Смотришь на самого себя из зеркала и пытаешься разглядеть под слоями обвисшей и огрубевшей кожи своё же лицо — то есть, переднюю часть головы, согласно Википедии.
Настя смотрит на себя в стекле тяжёлой двери на входе в метро — от ветра и неосторожного движения впереди идущего пассажира почти вписалась в лоб. Ещё бы немного, и получилось бы в двадцать два.
Тушь через чёрный развод от слёз сползает к подбородку по коже, как продолжение синевы под глазами; эту синеву видно даже под слоями тоналки, и кажется, будто в ней засели все восемьдесят.

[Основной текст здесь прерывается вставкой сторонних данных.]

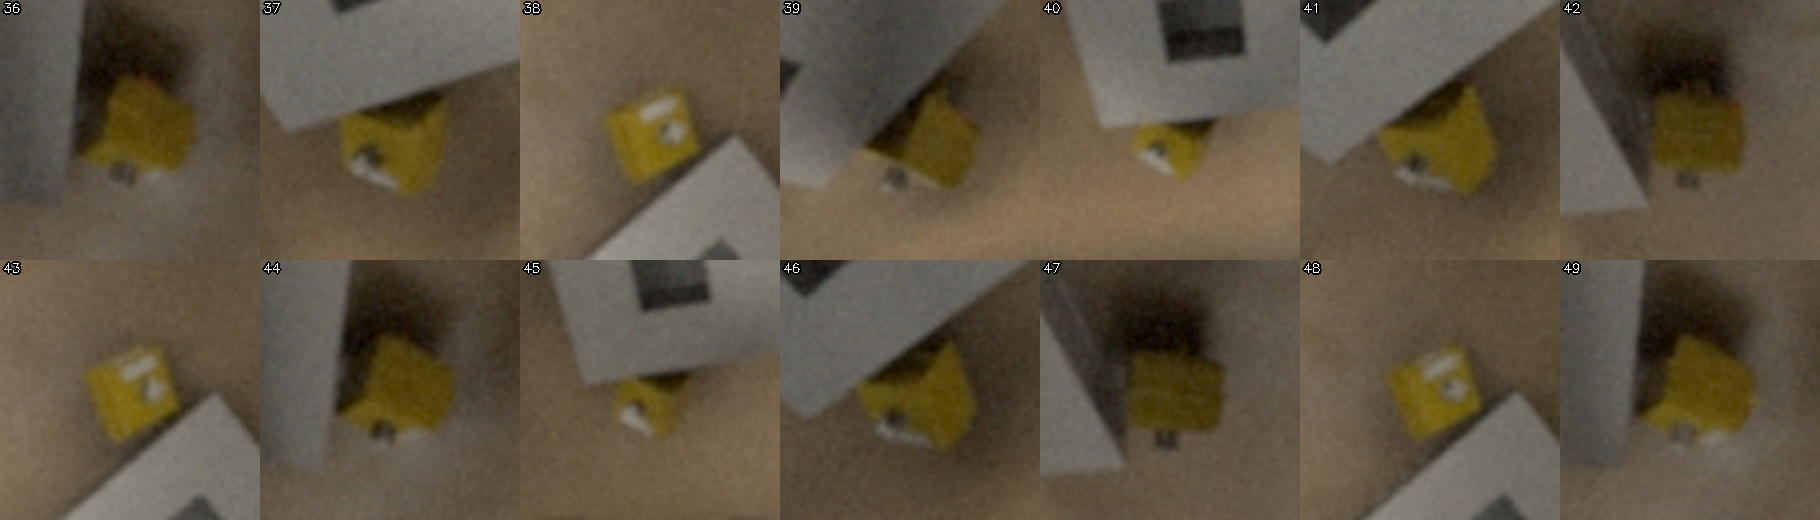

До восьмидесяти далеко. Это, если очень грубо считать в поездах метро по Москве, около двухсот девяносто двух миллионов поездов за всю жизнь — десять тысяч поездов в сутки на выбор, чтобы не дожить до восьмидесяти. Не общественный транспорт, а агрегатор шансов на смерть.
Настя смотрит на табло со временем до прибытия поезда. Ещё двадцать две секунды, люди стекаются кучками к краю платформы.
Ещё немного.
Настя зажмуривает глаза, потоки ветра от несущегося вперёд поезда разбрасывают в стороны и без того растрепанные волосы.
Глубокий вдох.
Шаг.
«Осторожно, двери закрываются. Следующая станция — Кузнецкий мост».
Можно сесть, Насте всё равно ехать дальше. Если не до восьмидесяти, то хотя бы точно за двадцать два.
В двадцать два умирать легко. Но страшно.
Маме тоже страшно.
И за маму, хоть та этого и не слышит, тоже страшно.
А то ей пришлось бы два раза: и в восемьдесят, и в двадцать два.